Какая жалость, что большинство этих имен забыты. Приходила актриса, певица и сценограф Грейс Ловат Фрезер с мужем, слишком рано умершим, – художником Клодом Ловатом Фрезером; художник и иллюстратор Альберт Рутесон; композиторы Густав Хольст, Эжен Гуссенс, Арнольд Бэкс. Поэт, без ума от кельтской культуры, Бэкс написал музыку к ставшему знаменитым фильму Дэвида Лина «Оливер Твист». Его подруга, пианистка Хэриер Коэн, дружившая с Эйнштейном, непревзойденно играла Баха и хотела поспособствовать популяризации советской музыки в Великобритании. Еще приходил несравненный Артур Блисс с полупрозрачными глазами. Блисс, как и Скрябин, связывал звуки с цветом. Во время Второй мировой войны он станет музыкальным директором Би-би-си, а потом, когда королева Елизавета пожалует ему дворянство, – ее учителем музыки. Пол Нэш, необычайно одаренный художник-сюрреалист, был также декоратором в театре, иллюстратором, гравером, фотографом. Помимо несомненных талантов, всех этих художников объединял еще и фронтовой опыт со всеми его последствиями, и физическими и моральными, – последствия эти можно было замечать или не замечать, однако проявлялись они до конца их жизни.
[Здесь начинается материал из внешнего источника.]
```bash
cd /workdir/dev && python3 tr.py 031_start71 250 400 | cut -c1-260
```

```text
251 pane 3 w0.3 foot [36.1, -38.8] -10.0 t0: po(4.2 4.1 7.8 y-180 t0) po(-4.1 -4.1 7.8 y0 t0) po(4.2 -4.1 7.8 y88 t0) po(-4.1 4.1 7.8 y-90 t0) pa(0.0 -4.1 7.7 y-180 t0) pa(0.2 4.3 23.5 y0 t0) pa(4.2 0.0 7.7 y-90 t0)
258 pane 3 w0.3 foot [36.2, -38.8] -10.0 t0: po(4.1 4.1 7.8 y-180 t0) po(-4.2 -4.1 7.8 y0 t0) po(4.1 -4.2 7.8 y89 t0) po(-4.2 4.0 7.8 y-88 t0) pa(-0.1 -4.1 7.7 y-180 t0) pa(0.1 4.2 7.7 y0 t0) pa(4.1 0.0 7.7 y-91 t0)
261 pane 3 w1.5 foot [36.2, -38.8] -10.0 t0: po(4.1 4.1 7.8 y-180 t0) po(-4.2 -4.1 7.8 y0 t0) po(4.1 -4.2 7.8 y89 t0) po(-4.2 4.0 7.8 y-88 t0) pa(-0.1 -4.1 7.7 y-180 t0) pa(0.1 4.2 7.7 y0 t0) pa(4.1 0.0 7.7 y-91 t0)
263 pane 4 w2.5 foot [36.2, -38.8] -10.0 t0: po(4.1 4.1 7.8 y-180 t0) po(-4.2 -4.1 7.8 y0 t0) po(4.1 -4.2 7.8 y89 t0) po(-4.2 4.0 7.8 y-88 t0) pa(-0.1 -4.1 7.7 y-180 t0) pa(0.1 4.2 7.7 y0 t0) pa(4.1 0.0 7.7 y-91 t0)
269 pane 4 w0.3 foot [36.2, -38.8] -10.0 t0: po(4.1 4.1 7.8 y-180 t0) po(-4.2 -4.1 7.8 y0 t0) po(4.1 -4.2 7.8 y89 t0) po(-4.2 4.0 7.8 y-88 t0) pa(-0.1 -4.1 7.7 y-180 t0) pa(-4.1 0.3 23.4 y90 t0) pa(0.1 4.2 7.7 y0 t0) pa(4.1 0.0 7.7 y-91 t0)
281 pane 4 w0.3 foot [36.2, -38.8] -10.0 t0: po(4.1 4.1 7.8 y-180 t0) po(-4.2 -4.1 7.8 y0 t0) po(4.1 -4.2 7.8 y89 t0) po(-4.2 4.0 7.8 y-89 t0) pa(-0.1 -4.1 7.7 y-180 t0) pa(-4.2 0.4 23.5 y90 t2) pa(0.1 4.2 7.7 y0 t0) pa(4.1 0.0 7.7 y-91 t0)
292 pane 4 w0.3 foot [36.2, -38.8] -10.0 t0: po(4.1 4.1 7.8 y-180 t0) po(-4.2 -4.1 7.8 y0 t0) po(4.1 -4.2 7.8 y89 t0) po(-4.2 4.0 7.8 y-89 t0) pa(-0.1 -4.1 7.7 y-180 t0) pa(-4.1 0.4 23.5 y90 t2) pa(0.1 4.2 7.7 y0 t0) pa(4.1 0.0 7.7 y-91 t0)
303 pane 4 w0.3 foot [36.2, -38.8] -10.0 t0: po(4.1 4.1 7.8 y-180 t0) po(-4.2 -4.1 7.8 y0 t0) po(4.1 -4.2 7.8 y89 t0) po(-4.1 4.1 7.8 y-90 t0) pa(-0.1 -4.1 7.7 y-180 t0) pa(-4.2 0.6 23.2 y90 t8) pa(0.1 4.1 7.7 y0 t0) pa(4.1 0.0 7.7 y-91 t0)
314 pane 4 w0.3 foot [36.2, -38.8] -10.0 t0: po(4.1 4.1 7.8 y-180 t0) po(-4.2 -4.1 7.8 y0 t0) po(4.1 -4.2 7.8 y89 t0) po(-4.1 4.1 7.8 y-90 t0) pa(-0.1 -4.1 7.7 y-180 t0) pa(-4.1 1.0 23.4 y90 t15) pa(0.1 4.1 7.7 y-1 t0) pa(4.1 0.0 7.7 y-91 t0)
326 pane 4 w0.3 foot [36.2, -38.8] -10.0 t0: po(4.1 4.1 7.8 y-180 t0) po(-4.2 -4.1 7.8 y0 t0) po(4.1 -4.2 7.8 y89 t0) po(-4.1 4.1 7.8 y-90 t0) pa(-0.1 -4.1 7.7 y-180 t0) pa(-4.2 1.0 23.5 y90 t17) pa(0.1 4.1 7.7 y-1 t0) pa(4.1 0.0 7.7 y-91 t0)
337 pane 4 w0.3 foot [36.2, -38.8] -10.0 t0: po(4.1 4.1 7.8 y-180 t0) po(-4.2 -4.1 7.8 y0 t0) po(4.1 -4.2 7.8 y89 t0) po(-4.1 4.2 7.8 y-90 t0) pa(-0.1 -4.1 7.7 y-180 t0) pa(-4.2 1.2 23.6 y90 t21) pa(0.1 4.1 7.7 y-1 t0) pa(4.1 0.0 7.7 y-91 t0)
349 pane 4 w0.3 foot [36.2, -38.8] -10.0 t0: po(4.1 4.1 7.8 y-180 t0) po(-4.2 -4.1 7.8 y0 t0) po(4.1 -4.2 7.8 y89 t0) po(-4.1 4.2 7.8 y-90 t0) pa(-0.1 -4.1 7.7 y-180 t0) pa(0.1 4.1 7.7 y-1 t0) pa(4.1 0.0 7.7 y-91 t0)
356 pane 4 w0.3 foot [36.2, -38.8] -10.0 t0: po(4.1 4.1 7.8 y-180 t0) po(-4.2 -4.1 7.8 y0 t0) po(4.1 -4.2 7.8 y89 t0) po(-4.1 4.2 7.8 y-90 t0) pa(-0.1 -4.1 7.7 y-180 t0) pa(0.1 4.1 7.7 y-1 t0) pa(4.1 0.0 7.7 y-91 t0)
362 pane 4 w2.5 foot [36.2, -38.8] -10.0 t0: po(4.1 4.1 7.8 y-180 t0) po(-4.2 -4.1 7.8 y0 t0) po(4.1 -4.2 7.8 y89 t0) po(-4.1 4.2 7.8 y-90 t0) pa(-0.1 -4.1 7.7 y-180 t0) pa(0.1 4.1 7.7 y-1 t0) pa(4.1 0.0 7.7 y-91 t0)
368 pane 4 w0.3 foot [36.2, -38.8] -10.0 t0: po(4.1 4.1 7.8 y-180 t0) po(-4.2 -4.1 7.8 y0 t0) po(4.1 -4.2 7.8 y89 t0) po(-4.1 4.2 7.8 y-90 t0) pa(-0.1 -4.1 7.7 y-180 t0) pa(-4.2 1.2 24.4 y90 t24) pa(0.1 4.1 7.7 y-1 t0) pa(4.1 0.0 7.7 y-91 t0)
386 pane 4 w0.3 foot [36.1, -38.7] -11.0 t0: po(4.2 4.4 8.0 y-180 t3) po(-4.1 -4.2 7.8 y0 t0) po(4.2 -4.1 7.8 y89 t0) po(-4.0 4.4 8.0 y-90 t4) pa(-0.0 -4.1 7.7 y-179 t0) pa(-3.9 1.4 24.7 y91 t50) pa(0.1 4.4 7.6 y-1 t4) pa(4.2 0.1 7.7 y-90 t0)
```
К нашему уютному кружку примкнул и британский романист, влюбленный во Францию, – я встречала его еще в 1921-м на съемках «Повести старых жен»: это был Арнольд Беннетт. Он написал роман, из которого сделали фильм, а я играла в нем танцовщицу Belle Époque. В Первую мировую войну в Париже Беннетт был ответственным за пропаганду при французском министерстве информации. Позднее, уже став процветающим романистом, он поселился в Лондоне, где долго был нашим соседом. Его именем, как и именем Анны Павловой, названо кулинарное блюдо – и оно настолько же тяжелое и соленое, насколько торт «Павлова» сладок и легок: омлет «Арнольд Беннетт» – яйца, молоко, чеснок, лук, копченая пикша, густые сливки, пармезан и… мне уже впору упасть, так что не буду перечислять ингредиенты; подавали его в отеле «Савой», где Беннетт имел привычку останавливаться.
Наша инициатива основать совместное движение в духе британской версии «Мира искусства» завершилась провалом, который, правда, пережила наша дружба. Ни у тех, ни у этих просто не было ни гроша для вложения в такой проект, а главное, любые наши старания хоть как-то его продвинуть оставались тщетными. В интеллектуальной жизни Великобритании тогда господствовала группировка, возникшая на заре XX столетия и с тех пор уже вошедшая в историю: кружок Блумсбери, по названию лондонского квартала, где встречались его члены. Самыми усердными из них были Литтон Стрэчей, известный своими биографиями, где автор смело проникает в психологию своих персонажей, Вирджиния Вулф – прославленная писательница Соединенного Королевства, ее муж Леонард, Э. М. Форстер, незабвенный автор «Комнаты с видом» и «Дороги в Индию», и еще экономист Кейнс, в 1925 году женившийся на Лидии Лопуховой – моей коллеге по «Русским балетам» и подруги, с которой мы всегда были близки.